COP30 Liderler Zirvesi’nde Türkiye’nin iklim ve kalkınma taahhütleri için somut adımlar ve uluslararası işbirliği vurgulanıyor.
Yılmaz, Belem’deki COP30 Liderler Zirvesi kapsamında, dünyanın artan gerilimleri ve iklim etkileriyle şekillenen karmaşık bir dönemi işaret etti. İnsanlığı zorlayan krizlerin çözümü için insani kalkınma ve küresel adaletin güçlendirilmesi gerektiğini vurguladı; Gazze başta olmak üzere insani krizlerin çözümünün öncelikli olduğunun altını çizdi.
İklim değişikliği artık sadece çevresel bir sorun değildir; sürdürülebilir kalkınma hedeflerini tehdit eden çok yönlü bir küresel meydan okumadır. Uluslararası dayanışma ve somut eylemler olmadan bu sorunun üstesinden gelinemeyeceğini belirten Yılmaz, Bakü’den Belem’e Yol Haritası ile belirlenen hedeflerin uygulanmasının hayati önemde olduğunu ifade etti. Ayrıca COP29 Finans Anlaşması’nın tam ve zamanında hayata geçirilmesi gerektiğini vurguladı.
“SIFIR ATIK GİRİŞİMİ’Nİ HEM ULUSAL HEM DE KÜRESEL DÜZEYDE YAYGINLAŞTIRDIK” diyerek, Türkiye’nin iklim hedefleriyle uyumlu kalkınma stratejilerine odaklandığını dile getirdi. Ülkenin düşük karbonlu bir geleceğe yönelik yol haritası ve net-sıfır emisyon hedefi doğrultusunda 2053 vizyonunu teyit ettiğini; kısa ve uzun vadeli planlarda yenilenebilir enerji payını artırdığını, enerji verimliliğini güçlendirdiğini ve döngüsel ekonomi ilkelerini yaygınlaştırdığını söyledi. Demir yolu taşımacılığının teşvik edilmesi ve elektrikli araçlara geçişin hızlandırılması da bu çerçevede yer aldı.
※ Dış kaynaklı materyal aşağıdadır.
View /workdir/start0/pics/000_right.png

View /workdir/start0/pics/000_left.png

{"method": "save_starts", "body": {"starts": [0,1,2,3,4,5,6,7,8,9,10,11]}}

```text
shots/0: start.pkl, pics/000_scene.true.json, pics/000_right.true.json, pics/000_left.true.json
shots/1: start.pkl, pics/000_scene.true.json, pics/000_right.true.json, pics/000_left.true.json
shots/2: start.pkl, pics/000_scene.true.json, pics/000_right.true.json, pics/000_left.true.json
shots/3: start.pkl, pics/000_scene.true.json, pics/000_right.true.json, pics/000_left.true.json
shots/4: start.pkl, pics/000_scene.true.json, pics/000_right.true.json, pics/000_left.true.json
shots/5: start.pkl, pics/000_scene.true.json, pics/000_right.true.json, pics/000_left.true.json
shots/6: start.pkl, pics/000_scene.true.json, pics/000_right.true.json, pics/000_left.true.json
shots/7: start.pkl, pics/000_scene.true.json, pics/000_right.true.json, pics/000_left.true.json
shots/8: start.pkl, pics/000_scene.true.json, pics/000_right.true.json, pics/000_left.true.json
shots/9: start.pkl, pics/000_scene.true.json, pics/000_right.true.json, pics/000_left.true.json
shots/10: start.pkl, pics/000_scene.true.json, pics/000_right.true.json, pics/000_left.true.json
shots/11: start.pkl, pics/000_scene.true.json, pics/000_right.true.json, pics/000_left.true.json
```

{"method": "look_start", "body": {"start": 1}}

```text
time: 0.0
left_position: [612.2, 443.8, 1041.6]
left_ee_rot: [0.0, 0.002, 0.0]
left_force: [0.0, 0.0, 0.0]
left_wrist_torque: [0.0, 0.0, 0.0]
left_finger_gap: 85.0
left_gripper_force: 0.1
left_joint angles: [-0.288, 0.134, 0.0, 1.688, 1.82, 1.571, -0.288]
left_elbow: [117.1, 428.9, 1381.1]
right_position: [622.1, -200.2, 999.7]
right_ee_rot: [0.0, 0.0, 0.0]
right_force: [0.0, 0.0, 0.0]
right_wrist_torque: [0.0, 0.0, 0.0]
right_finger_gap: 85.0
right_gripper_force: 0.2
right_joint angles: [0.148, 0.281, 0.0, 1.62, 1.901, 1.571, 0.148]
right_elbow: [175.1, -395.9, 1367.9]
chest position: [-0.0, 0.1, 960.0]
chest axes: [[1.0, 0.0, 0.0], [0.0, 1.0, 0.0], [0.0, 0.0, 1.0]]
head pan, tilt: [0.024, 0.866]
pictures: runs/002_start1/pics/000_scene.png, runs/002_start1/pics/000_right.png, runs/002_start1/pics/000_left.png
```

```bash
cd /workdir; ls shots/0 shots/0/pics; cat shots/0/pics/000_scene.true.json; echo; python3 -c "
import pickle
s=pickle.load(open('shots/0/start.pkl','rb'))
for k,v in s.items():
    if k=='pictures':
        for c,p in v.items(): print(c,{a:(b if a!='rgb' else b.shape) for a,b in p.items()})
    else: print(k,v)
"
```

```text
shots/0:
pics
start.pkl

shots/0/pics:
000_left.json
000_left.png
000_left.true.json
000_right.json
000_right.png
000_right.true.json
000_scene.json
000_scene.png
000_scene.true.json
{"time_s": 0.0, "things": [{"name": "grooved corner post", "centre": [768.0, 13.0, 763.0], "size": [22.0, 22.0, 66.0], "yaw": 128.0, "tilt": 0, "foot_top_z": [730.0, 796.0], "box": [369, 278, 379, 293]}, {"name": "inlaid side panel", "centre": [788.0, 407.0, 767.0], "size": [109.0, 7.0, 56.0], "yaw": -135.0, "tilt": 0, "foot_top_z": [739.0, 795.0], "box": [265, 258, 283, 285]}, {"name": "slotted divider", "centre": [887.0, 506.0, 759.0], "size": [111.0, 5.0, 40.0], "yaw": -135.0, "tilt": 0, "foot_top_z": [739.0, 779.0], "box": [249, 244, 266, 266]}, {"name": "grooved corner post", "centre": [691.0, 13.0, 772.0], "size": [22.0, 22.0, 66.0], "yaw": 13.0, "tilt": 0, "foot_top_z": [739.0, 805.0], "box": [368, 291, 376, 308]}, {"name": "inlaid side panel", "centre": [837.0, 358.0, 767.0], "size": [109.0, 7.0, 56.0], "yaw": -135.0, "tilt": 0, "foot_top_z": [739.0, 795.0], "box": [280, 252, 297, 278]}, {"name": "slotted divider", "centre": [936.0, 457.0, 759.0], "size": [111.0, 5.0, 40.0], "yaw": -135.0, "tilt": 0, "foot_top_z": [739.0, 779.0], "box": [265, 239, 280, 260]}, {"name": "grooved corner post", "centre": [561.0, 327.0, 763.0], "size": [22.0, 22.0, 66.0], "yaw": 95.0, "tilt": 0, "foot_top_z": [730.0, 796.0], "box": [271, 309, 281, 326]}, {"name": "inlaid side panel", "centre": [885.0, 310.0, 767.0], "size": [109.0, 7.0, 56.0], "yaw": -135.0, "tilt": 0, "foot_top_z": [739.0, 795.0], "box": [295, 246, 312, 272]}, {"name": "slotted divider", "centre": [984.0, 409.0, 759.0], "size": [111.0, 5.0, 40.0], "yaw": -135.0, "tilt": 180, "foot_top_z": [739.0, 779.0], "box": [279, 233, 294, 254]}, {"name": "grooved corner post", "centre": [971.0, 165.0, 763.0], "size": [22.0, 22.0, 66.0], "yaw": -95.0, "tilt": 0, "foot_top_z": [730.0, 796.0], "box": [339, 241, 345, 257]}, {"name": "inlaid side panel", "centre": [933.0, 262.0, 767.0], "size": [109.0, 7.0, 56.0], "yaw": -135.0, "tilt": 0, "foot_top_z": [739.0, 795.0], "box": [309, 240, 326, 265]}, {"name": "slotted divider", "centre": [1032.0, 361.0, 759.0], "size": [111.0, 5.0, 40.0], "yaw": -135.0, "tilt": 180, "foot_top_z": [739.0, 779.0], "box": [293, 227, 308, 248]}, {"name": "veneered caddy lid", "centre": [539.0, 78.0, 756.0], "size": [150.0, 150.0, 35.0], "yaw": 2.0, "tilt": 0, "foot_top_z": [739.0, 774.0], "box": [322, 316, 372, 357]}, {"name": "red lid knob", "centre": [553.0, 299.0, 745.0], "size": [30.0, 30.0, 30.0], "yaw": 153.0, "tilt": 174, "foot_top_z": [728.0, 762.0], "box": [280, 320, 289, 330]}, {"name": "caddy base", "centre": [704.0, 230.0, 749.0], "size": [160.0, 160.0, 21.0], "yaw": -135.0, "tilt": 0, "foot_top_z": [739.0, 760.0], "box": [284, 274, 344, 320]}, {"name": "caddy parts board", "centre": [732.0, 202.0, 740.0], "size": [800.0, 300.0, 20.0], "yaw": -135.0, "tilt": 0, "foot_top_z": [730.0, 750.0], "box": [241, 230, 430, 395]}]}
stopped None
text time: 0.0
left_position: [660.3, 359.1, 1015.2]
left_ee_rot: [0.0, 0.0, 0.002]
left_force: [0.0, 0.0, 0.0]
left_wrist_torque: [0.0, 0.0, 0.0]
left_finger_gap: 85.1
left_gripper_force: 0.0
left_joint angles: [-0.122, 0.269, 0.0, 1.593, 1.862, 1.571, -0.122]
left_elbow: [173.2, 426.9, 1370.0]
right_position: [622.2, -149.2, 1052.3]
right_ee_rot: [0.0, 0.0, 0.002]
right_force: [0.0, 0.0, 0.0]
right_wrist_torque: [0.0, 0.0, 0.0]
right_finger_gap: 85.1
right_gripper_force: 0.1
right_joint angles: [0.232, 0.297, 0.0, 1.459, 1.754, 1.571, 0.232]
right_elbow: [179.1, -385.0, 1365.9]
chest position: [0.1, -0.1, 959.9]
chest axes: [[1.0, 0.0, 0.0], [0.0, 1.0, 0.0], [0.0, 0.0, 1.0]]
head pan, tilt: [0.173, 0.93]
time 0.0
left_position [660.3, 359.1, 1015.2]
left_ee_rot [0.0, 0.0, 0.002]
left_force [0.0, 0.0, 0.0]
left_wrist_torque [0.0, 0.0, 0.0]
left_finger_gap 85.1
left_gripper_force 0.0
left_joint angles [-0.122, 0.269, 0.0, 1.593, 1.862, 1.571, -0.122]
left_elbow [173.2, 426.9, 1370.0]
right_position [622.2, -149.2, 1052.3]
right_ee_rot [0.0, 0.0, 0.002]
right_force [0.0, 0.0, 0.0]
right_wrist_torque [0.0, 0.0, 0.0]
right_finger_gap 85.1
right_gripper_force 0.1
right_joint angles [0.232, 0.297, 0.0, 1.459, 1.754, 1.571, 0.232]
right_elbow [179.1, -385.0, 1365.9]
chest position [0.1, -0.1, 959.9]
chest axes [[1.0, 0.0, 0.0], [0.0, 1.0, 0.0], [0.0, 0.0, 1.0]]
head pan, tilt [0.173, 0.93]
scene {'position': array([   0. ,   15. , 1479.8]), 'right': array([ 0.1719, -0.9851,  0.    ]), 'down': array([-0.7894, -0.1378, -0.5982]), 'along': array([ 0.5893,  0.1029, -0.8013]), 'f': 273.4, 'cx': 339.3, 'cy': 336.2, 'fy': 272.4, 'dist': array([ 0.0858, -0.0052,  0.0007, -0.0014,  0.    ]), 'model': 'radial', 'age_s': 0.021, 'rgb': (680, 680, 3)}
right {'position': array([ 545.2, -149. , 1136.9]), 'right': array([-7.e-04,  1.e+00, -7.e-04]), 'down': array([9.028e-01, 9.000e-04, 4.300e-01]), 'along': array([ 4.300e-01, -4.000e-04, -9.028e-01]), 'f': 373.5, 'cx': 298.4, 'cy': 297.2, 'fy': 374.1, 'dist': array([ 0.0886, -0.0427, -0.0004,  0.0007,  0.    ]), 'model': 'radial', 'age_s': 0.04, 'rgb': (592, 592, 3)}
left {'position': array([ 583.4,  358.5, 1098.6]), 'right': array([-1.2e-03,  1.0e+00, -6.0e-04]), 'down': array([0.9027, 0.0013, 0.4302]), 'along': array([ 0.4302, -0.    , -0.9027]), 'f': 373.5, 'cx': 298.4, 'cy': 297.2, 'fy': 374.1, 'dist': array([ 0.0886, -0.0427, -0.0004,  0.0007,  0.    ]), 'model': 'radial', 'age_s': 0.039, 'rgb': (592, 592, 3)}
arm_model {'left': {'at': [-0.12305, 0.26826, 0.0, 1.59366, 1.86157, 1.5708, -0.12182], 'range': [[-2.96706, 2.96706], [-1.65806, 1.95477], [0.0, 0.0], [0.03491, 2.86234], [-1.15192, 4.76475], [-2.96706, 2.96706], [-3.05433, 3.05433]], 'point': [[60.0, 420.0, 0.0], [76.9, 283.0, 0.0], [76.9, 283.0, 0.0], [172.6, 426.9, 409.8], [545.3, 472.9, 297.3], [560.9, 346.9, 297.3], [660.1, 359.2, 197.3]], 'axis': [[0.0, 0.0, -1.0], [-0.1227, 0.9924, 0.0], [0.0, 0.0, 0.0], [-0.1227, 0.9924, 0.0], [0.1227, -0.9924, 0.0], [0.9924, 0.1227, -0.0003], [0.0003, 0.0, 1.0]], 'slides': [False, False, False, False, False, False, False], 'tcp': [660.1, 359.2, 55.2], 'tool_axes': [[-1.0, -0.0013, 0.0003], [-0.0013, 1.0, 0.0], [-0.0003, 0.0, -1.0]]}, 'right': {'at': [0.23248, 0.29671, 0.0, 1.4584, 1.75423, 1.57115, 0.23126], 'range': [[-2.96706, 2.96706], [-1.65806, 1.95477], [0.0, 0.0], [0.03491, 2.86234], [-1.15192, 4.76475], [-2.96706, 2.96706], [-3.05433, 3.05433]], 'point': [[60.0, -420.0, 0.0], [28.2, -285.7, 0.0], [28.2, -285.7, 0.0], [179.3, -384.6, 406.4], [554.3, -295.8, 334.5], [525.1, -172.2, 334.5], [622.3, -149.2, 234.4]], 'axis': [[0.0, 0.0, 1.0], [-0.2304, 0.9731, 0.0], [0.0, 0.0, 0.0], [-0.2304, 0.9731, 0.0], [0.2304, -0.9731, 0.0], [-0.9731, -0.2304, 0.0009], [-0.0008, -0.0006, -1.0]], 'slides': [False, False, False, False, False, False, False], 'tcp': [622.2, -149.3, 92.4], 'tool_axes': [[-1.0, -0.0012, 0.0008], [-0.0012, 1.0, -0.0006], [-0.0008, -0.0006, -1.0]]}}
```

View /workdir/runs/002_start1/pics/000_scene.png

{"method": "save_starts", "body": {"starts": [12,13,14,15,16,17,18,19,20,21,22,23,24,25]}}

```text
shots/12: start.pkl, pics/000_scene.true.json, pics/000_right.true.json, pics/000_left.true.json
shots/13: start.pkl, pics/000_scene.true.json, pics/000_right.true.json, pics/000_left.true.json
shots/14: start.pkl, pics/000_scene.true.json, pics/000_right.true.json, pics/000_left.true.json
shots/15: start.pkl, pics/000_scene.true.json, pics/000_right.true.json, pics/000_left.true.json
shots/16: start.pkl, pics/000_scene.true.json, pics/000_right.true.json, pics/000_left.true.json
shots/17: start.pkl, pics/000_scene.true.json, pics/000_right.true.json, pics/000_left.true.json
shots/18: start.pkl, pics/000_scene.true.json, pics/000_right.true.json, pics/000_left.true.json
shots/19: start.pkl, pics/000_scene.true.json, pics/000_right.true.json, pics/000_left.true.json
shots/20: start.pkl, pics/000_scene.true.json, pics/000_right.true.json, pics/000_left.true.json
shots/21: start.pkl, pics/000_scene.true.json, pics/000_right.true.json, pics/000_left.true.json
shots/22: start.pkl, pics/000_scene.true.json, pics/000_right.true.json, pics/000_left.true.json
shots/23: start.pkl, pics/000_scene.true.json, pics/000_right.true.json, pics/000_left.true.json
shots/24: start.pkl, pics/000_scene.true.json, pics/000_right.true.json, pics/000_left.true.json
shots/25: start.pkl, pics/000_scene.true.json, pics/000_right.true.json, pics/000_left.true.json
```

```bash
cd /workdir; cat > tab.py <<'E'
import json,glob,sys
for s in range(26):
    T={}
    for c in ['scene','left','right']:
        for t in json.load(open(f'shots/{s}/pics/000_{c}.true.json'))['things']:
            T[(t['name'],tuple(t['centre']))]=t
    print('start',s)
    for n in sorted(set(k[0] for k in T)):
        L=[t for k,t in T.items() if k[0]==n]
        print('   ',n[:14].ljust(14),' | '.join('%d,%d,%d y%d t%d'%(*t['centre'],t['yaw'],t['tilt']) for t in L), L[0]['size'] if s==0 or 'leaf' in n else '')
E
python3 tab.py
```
TÜRKİYE, COP31’E EV SAHİPLİĞİ ADAYLIĞINI İFADE ETMİŞTİR başlığı altında ise Cumhurbaşkanı Erdoğan’ın gençleşen ve daha temiz bir ekonomiye geçiş vizyonunu hatırlatan Yılmaz, Türkiye’nin 2030 hedefine ulaşırken 2035’e yönelik hedeflerini de güncellediğini ifade etti. Ulusal Katkı Beyanı’nda (NDC) 2030 hedefi olarak görülen emisyon miktarını güncelleyen Türkiye’nin 2035 için 643 milyon ton emisyona düşüş hedefini benimsediğini belirtti. Ayrıca Meclis’ten Türkiye’nin ilk İklim Kanunu’nun geçirilmiş olması, Emisyon Ticaret Sistemi’nin uygulanması ve Ulusal Yeşil Taksonomi’nin oluşturulması konularında atılan adımları hatırlattı.
Yılmaz, küresel iklim mücadelesinde Türkiye’nin güney ve kuzey arasındaki köprü rolünü üstlenmeye hazır olduğunu dile getirerek, adil, ortak fakat farklılaştırılmış sorumluluk ilkesi çerçevesinde herkes için daha güvenli ve yeşil bir dünyanın inşası için uluslararası iş birliğinin sürdürülmesi gerektiğini vurguladı. Konuşmasının sonunda tüm taraflara teşekkür etti ve bu ortak çaba için kararlılığını yineledi.